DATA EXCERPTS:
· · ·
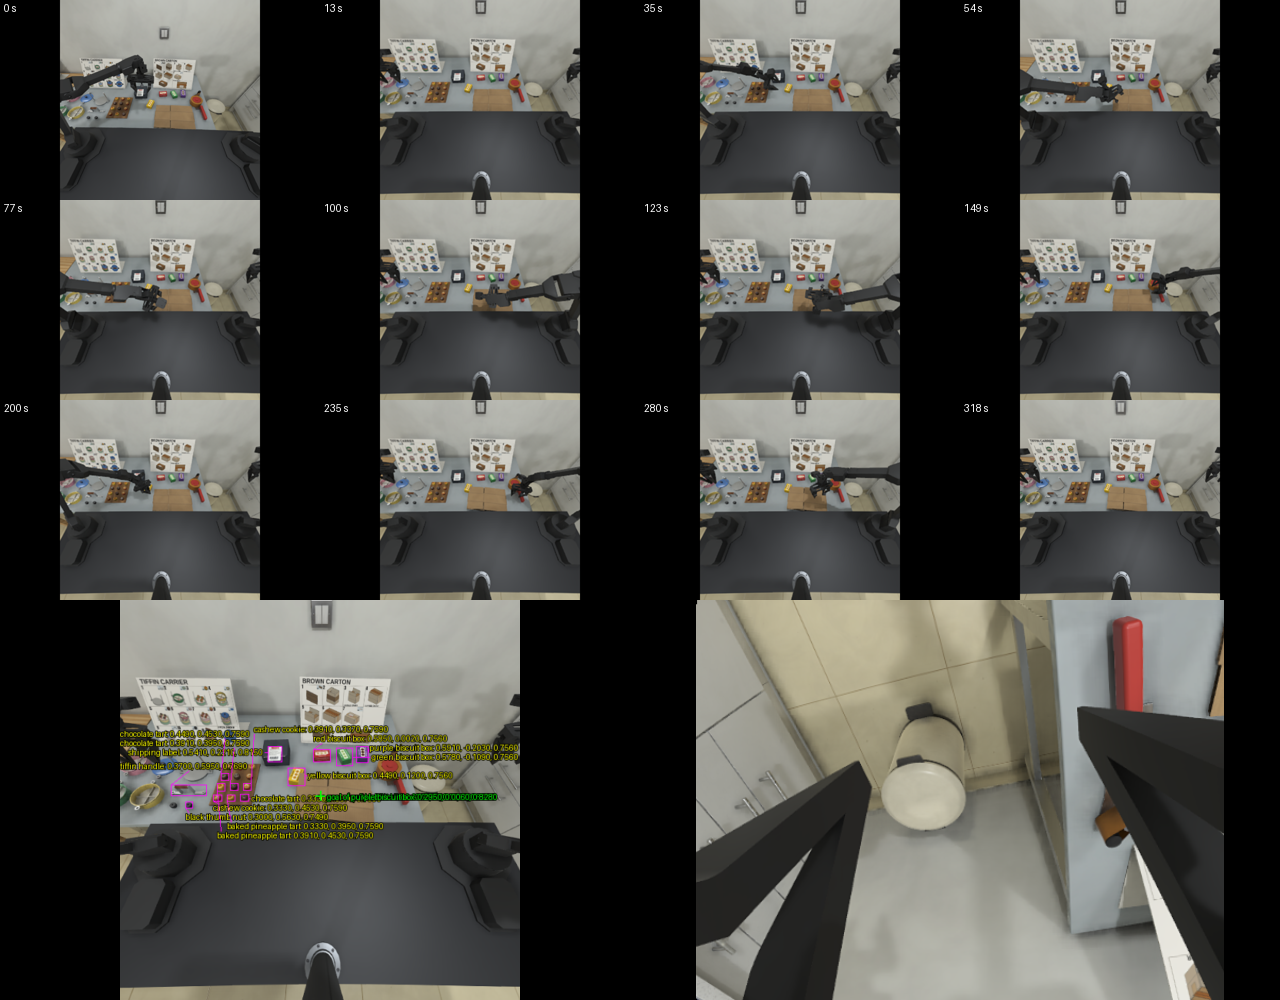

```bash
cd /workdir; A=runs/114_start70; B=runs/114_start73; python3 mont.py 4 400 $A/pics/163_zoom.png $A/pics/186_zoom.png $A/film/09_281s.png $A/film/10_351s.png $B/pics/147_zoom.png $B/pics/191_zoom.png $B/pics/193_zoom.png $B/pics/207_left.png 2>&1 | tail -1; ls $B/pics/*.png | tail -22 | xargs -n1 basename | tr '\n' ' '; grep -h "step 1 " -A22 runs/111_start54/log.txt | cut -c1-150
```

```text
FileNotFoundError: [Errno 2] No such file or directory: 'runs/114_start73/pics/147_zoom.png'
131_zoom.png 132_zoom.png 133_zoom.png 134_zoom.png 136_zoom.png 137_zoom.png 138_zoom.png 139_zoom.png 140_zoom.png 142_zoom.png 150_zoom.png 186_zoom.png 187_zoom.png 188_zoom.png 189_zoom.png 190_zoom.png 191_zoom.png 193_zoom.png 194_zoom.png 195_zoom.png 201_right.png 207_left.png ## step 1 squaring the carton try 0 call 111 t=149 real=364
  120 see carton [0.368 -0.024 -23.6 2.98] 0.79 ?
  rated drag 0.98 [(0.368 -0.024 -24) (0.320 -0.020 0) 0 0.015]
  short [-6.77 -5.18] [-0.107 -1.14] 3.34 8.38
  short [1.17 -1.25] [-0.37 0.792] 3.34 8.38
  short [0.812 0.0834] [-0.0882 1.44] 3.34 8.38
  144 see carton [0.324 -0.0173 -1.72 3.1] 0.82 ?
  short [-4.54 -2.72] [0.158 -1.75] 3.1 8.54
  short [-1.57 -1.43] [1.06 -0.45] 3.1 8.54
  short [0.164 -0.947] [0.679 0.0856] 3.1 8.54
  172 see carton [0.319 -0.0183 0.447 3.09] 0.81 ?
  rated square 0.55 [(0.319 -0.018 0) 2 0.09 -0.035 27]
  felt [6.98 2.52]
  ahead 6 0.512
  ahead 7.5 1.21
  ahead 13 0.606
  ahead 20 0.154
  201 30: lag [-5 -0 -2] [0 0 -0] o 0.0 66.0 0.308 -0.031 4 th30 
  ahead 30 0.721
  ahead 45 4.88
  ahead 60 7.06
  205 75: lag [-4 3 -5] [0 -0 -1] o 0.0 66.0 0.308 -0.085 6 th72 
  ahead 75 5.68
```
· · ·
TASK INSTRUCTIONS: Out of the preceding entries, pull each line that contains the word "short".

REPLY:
  short [-6.77 -5.18] [-0.107 -1.14] 3.34 8.38
  short [1.17 -1.25] [-0.37 0.792] 3.34 8.38
  short [0.812 0.0834] [-0.0882 1.44] 3.34 8.38
  short [-4.54 -2.72] [0.158 -1.75] 3.1 8.54
  short [-1.57 -1.43] [1.06 -0.45] 3.1 8.54
  short [0.164 -0.947] [0.679 0.0856] 3.1 8.54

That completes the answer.